Mientras lo hacía, creyó oír pasos acercándose por el corredor. Dejó de escribir y prestó un poco más de atención. Efectivamente, su agudizado sentido del oído, entrenado durante las largas semanas de confinamiento, no le engañaba. Alguien se aproximaba con paso rápido y contundente. Casi con total seguridad, ese alguien era Murphy, el celador encargado de su sección, un armario ropero de cuatro puertas a quien días atrás había escuchado furtivamente enfrascado en una conversación con un compañero acerca de los novedosos sistemas de microchips denominados RFID. Eran estos unos artilugios minúsculos, de tamaño inferior a un grano de arroz, que, una vez insertados bajo la piel entre los dedos índice y pulgar, proporcionaban a su portador infinidad de ventajas tales como abrir las puertas de casa o arrancar su vehículo sin necesidad de llaves, efectuar transacciones monetarias y, en definitiva, identificarse sin lugar a error posible con tan solo un movimiento de su mano derecha frente a un lector electrónico.

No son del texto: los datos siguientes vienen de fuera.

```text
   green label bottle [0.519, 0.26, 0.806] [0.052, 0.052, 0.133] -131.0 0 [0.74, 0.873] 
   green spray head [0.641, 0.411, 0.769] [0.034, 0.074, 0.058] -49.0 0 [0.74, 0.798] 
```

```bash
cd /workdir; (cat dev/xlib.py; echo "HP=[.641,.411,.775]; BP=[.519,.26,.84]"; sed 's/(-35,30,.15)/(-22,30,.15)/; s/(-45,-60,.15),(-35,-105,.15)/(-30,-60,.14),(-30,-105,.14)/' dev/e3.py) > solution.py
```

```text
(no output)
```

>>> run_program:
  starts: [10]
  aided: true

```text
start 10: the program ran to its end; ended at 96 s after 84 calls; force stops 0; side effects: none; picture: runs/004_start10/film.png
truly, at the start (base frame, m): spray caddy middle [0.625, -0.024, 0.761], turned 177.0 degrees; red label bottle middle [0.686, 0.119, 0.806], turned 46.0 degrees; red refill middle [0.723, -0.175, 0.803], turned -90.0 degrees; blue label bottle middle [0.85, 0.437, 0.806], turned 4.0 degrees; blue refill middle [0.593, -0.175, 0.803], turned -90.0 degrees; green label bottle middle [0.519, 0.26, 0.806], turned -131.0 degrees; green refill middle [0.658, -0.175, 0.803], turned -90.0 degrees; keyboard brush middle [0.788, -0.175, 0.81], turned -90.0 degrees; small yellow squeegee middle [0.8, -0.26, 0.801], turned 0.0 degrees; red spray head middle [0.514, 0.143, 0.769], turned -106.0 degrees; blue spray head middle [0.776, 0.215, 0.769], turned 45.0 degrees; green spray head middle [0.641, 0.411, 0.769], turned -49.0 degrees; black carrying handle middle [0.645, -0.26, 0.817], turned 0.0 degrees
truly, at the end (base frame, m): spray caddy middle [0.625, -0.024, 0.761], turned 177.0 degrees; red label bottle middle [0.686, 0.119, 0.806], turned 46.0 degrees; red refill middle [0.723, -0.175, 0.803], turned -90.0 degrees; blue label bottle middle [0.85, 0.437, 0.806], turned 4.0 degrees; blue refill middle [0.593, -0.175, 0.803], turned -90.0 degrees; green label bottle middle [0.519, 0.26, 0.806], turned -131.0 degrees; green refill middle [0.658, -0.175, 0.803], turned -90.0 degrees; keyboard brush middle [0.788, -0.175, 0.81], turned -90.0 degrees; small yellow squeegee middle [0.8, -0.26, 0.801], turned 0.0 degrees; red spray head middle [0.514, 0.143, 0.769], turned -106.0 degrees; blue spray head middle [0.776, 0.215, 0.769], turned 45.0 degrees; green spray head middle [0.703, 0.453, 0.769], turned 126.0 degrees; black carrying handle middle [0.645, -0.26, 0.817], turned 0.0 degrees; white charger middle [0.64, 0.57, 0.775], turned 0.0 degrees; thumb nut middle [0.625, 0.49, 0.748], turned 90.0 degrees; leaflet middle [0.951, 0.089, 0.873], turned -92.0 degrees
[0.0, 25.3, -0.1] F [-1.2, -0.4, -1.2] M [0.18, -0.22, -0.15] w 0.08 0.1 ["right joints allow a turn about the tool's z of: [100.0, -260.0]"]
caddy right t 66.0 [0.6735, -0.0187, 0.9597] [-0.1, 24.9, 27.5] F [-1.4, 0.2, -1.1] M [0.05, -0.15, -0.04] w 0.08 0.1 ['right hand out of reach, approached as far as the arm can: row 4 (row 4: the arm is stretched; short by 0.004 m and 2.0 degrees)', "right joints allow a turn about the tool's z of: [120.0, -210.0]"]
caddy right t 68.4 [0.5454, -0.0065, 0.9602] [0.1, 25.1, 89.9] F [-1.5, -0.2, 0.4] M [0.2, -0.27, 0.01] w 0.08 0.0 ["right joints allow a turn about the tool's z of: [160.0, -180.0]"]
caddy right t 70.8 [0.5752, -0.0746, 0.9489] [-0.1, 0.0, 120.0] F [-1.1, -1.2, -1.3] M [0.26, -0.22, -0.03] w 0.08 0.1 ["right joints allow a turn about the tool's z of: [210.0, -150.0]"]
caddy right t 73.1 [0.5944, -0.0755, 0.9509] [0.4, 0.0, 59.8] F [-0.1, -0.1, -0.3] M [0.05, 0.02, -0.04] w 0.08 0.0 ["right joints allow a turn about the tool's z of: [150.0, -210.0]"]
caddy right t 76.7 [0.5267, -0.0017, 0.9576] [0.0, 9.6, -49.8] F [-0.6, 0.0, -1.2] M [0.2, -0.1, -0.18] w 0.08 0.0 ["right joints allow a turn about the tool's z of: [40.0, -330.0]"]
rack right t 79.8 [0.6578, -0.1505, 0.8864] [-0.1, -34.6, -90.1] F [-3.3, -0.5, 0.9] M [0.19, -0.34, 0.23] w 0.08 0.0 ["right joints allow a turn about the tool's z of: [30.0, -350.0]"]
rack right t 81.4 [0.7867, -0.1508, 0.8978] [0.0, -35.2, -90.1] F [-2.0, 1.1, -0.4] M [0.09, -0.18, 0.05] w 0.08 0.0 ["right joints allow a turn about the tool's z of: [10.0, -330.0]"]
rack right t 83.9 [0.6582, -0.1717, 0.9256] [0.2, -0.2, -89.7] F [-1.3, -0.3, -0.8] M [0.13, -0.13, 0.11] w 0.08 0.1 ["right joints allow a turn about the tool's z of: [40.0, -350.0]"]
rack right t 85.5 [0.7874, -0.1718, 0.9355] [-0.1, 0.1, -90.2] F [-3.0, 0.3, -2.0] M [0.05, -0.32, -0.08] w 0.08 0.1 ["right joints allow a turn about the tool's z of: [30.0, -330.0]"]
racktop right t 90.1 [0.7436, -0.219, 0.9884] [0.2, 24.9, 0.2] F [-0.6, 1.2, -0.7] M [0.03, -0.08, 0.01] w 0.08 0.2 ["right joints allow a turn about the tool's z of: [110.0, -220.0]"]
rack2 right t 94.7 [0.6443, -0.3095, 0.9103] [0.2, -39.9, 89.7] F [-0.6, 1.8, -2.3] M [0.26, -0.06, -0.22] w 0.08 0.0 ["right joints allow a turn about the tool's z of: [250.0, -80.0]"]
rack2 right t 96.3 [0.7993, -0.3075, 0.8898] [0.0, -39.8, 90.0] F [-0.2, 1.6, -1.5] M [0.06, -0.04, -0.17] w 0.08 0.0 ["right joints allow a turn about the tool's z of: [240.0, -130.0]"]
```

Pues bien, Murphy comentaba orgulloso a su colega cómo él ya se lo había hecho implantar aprovechando una oferta que era un auténtico chollo, ya que en poco más de año y medio sería obligatorio en todos los Estados Unidos y entonces a todo bicho viviente le entrarían las prisas y los centros autorizados para la realización de implantes aprovecharían para subir desmesuradamente los precios y hacer su agosto.
Para el hombre sin fe confinado en la habitación 333 aquello tenía mucha más importancia de la que el bueno de Murphy le habría dado en toda su vida. No era sino un eslabón más dentro de la larga cadena de acontecimientos que se habían estado sucediendo y que continuarían sucediéndose de no mediar algo o alguien para evitarlo. Recordó que, mientras escuchaba aquella inocente conversación, le había venido a la memoria un pasaje bíblico. Si bien nunca había sido un gran fan de la Biblia, aquel capítulo en concreto lo conocía al pie de la letra. Se trataba de una cita del Apocalipsis de San Juan.
“Y hace que a todos, pequeños y grandes, ricos y pobres, libres y esclavos se les dé una marca en la mano derecha o en la frente; y que nadie pueda comprar ni vender, sino el que tenga la marca: el nombre de la bestia o el número de su nombre. Aquí hay sabiduría. El que tenga entendimiento que calcule el número de la bestia, porque el número es el de un hombre, y su número es seiscientos sesenta y seis.”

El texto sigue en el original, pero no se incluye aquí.